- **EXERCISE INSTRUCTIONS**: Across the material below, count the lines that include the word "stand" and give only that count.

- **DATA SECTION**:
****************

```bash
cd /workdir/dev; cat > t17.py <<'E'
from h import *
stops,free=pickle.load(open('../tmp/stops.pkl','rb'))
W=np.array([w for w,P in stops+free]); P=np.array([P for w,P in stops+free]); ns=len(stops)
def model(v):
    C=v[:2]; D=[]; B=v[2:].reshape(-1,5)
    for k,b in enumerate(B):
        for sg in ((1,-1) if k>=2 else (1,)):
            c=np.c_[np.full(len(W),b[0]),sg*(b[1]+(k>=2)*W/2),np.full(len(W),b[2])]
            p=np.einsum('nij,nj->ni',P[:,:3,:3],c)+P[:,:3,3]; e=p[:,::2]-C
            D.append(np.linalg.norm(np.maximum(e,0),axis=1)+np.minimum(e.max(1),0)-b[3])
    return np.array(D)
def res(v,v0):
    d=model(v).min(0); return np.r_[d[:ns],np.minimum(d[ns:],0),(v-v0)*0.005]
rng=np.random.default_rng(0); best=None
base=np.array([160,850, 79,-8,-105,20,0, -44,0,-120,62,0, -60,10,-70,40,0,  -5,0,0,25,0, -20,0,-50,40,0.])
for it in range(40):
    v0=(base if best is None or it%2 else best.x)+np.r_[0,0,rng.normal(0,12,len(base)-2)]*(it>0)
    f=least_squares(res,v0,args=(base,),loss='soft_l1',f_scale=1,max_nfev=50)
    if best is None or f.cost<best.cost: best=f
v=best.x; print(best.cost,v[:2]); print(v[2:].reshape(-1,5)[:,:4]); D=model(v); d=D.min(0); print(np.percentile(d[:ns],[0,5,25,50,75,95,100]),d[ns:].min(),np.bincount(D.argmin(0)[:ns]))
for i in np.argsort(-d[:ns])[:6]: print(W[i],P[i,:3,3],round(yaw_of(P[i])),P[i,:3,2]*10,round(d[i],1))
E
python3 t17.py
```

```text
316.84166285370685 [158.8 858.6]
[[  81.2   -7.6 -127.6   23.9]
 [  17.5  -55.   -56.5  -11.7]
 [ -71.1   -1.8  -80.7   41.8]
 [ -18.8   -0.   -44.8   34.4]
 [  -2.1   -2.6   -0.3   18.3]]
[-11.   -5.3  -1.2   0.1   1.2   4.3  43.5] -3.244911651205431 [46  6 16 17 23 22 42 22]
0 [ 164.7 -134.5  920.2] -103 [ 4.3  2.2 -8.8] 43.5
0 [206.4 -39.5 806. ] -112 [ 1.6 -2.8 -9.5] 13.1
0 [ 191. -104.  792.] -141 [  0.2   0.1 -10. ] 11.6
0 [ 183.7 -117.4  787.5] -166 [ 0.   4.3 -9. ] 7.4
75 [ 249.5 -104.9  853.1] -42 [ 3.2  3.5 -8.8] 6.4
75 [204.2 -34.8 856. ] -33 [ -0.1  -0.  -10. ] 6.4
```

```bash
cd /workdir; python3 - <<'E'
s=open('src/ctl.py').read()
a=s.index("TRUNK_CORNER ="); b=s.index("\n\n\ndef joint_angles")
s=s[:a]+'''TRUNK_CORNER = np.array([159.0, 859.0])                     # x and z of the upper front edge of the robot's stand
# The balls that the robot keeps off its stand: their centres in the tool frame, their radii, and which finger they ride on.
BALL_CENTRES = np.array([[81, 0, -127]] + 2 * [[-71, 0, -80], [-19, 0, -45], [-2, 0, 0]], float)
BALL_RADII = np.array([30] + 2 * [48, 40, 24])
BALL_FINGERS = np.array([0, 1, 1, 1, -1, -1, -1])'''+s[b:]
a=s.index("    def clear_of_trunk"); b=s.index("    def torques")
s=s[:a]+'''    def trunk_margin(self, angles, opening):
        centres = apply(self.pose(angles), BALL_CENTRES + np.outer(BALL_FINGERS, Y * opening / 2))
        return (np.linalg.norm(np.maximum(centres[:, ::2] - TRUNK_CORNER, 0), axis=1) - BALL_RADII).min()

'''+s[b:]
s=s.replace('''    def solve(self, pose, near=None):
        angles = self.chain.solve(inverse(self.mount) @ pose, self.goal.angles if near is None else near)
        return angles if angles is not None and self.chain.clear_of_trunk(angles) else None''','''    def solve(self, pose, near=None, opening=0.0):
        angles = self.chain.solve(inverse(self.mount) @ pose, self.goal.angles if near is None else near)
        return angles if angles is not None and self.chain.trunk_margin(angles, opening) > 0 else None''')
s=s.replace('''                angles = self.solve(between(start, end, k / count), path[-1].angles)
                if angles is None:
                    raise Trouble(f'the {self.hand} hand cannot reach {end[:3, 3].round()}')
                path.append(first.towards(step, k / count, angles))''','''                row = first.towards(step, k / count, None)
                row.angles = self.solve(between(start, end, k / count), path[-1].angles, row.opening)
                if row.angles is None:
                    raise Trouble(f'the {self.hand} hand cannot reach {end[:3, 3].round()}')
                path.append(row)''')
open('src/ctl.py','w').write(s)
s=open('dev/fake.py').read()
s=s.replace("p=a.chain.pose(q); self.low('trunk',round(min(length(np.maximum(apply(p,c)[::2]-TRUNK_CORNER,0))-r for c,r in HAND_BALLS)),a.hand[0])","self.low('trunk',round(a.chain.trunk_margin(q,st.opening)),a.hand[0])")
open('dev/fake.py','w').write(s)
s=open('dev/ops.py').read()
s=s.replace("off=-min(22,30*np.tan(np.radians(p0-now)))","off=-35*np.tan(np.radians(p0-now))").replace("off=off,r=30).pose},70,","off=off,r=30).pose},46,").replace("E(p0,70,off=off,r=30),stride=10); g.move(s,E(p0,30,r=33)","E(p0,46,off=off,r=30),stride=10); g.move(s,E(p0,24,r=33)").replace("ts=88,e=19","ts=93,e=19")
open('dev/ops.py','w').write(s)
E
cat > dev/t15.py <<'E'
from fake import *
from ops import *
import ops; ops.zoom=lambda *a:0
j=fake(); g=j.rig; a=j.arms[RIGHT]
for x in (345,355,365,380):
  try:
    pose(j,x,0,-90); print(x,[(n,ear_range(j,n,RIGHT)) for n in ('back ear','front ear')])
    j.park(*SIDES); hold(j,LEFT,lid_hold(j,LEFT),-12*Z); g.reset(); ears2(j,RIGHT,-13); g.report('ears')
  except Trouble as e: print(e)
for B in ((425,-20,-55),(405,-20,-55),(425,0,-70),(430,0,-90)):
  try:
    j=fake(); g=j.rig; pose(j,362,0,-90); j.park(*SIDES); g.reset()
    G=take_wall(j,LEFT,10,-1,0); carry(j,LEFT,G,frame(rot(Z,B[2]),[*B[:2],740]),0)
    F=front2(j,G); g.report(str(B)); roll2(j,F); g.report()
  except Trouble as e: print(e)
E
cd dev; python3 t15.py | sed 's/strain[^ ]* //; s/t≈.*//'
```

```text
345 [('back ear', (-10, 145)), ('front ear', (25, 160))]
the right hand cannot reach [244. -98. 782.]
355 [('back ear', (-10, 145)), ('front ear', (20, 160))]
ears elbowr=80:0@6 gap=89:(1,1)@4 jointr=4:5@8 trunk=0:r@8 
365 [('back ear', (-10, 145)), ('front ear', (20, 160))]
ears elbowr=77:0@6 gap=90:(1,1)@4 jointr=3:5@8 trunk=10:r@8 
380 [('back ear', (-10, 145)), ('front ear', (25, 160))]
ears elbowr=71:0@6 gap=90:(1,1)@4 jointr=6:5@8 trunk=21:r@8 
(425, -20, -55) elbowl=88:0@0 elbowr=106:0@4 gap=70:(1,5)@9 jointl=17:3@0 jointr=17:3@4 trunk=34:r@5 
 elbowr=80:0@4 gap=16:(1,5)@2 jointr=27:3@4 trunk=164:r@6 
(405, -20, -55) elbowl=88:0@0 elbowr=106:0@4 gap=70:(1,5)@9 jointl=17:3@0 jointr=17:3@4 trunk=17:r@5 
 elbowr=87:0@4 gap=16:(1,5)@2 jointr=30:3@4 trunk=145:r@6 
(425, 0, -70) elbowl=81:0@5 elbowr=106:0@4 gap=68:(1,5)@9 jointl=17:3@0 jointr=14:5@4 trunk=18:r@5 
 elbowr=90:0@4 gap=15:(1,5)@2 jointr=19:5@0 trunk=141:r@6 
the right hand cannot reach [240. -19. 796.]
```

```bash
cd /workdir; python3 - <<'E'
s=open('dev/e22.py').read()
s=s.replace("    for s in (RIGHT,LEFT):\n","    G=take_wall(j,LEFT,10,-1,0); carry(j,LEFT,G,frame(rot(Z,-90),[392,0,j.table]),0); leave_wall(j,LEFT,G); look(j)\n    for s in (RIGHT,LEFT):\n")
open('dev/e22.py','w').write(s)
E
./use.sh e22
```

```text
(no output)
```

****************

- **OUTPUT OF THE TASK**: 2